What are some of the challenges faced in advancing the technology?

Tim Constandinou: Clearly, the cochlear implant represents a big success story, but we also have had success with deep brain stimulation for conditions like Parkinson’s, essential tremor, dystonia and more recently epilepsy. That said, if you look at these technologies, they haven’t really improved over the past two or three decades. They’re fundamentally the same, using very similar types of electronics, electrode contacts, very similar types of packaging, similar types of stimulation pulses. The only change that’s just now starting to happen is for devices to explore closed-loop operation instead of being just like open-loop pacemakers. So, I’ve been asking why the human medical grade systems haven’t improved? There’s been such great advances in the neuroscience tools space. It’s important to identify the challenges in translating these very exotic technologies to human applications and ensuring that they are safe and can be used chronically for decades. This is what inspired my research in trying to take very advanced technologies to clinical applications. While much of the efforts are being driven by the neuroscience field, over the last decade, quite a few commercial ventures, such as Facebook, Elon Musk’s Neuralink, and Kernel by Brian Johnson, have appeared in the space and are working at developing next-generation technologies. Having said that we don’t really know what they are working on except what they communicate through the media – they have yet to show anything.

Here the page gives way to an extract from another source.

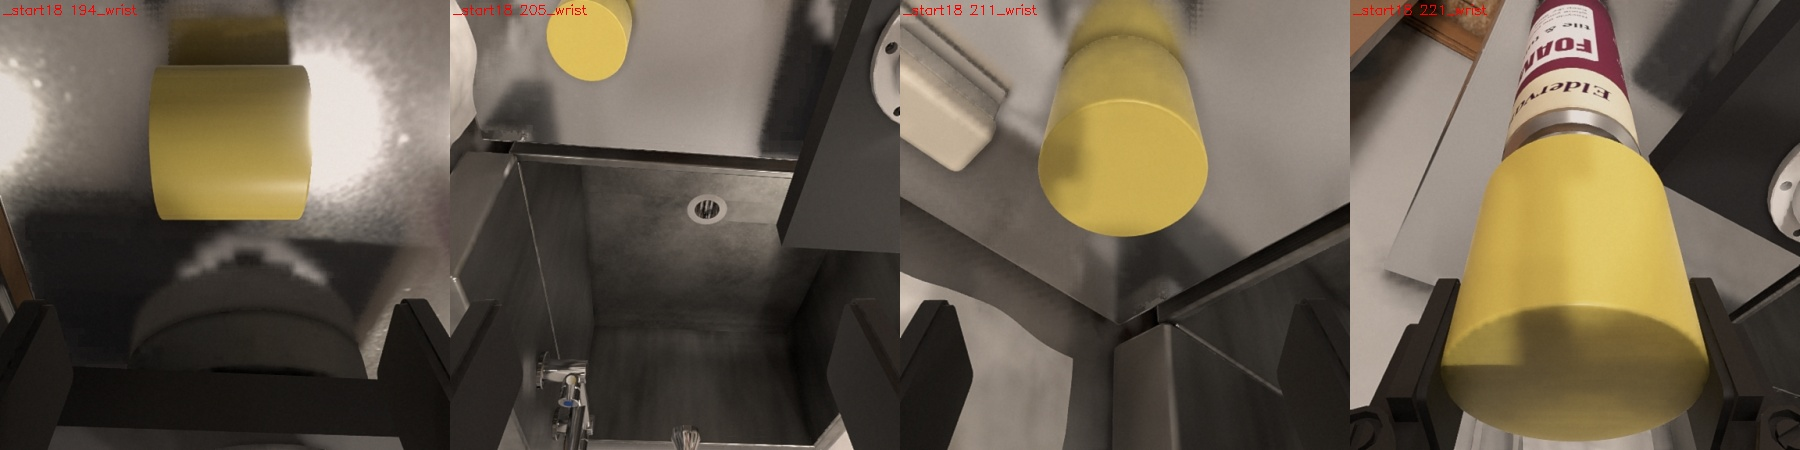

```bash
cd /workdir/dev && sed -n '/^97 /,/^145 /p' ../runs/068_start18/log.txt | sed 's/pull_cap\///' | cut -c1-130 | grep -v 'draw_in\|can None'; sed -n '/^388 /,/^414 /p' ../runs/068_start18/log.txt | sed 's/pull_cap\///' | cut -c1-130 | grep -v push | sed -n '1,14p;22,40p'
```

How is IEEE Brain helping to advance technology in the neural microsystem space?

Tim Constandinou: IEEE Brain is a new initiative that came along a couple of years ago with an objective to harness all the expertise within all the different IEEE societies and to have like a single voice and a single community. The IEEE is a huge organization with lots of different societies all working in different areas. For example, there’s the Circuits and Systems Society, the Signal Processing Society, the Engineering in Medicine and Biology Society, and all these societies individually had strands of research related to brain. What was missing was a coherent body or overarching umbrella that could reach out to harness the expertise and pull in experts from the individual subdomains all working in this area applied to neuroscience or brain.  The emergence of IEEE Brain serves to define standards, provide guidance on education, oversee publications, arrange meetings and conferences, oversee engagement with industry, really be influential in all aspects where we can make an impact to neuroscience advancement. IEEE Brain has really pulled together all the key resources that have been out there already, but perhaps that had been working in siloes.

Any final thoughts you would like to share?

This is a tremendously exciting time to be in the field–there is so much going on. That said, there are also so many challenges. There is currently a huge gap between innovative neurotechnologies that have been demonstrated in the lab, or even through first-in-human trials, and medical devices out there in everyday use. What makes or breaks a new technology is not considering what I call the “neural interfaces ecosystem”. For a new technology to be successful there is so much more than just securing the funding and then developing and testing the device. In the medical space, it is essential to engage with end-users and care givers, consider ethical implications, start the regulatory process sooner rather than later, figure out the business model for sustainability and the value proposition, consult with healthcare professionals and, of course, ensuring it does what it says and that it is safe and secure.